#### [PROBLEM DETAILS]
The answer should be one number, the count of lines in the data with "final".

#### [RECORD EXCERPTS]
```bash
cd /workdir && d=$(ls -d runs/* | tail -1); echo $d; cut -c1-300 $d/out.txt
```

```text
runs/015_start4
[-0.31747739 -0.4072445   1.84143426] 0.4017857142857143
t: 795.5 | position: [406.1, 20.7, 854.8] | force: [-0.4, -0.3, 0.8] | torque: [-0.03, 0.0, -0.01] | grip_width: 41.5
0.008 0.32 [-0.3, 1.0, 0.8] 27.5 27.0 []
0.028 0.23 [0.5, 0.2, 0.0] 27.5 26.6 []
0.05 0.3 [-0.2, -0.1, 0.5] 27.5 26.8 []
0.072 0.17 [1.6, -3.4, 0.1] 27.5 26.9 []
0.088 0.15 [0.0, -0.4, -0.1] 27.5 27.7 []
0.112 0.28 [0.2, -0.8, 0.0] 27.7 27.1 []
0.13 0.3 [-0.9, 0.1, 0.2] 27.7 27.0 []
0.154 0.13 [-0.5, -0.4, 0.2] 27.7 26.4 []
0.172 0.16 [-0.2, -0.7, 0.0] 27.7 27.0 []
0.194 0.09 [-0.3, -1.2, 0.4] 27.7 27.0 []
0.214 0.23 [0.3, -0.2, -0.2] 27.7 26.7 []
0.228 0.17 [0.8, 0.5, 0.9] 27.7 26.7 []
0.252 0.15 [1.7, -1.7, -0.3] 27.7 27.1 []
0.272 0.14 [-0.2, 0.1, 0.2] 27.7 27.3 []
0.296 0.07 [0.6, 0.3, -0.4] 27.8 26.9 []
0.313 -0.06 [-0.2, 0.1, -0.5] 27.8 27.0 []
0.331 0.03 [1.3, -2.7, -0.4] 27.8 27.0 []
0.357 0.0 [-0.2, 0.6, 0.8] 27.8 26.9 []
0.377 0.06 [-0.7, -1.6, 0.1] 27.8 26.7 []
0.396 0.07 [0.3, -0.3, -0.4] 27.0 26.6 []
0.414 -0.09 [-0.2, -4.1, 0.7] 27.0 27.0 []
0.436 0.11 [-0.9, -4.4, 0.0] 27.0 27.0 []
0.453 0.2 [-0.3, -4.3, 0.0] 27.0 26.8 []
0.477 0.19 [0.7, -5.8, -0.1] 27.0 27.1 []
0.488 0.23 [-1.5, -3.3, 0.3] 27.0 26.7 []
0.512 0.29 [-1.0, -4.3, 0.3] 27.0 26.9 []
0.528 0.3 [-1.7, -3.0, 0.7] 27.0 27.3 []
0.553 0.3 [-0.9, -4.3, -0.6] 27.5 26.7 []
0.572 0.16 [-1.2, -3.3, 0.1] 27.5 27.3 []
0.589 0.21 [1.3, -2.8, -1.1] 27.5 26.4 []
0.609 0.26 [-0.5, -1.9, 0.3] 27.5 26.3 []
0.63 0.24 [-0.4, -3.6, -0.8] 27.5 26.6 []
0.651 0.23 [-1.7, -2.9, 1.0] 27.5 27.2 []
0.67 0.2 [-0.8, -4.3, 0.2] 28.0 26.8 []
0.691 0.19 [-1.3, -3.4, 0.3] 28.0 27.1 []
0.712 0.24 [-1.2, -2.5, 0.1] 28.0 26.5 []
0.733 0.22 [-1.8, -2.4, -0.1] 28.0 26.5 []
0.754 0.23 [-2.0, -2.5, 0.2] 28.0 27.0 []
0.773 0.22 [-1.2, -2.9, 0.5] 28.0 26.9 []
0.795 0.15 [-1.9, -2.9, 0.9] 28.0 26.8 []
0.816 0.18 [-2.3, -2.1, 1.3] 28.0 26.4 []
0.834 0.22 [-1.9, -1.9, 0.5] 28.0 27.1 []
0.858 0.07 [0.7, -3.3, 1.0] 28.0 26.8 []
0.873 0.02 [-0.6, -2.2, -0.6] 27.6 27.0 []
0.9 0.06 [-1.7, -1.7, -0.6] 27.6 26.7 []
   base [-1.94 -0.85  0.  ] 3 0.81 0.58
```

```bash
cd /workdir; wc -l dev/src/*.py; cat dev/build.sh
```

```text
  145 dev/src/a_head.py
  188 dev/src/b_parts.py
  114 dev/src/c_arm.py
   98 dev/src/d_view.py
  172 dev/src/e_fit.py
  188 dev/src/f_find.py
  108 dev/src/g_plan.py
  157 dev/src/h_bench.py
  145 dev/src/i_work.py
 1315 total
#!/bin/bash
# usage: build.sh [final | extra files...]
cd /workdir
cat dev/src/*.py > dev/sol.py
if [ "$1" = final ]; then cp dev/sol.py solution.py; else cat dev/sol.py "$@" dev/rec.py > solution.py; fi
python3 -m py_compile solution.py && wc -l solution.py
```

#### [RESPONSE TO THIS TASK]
2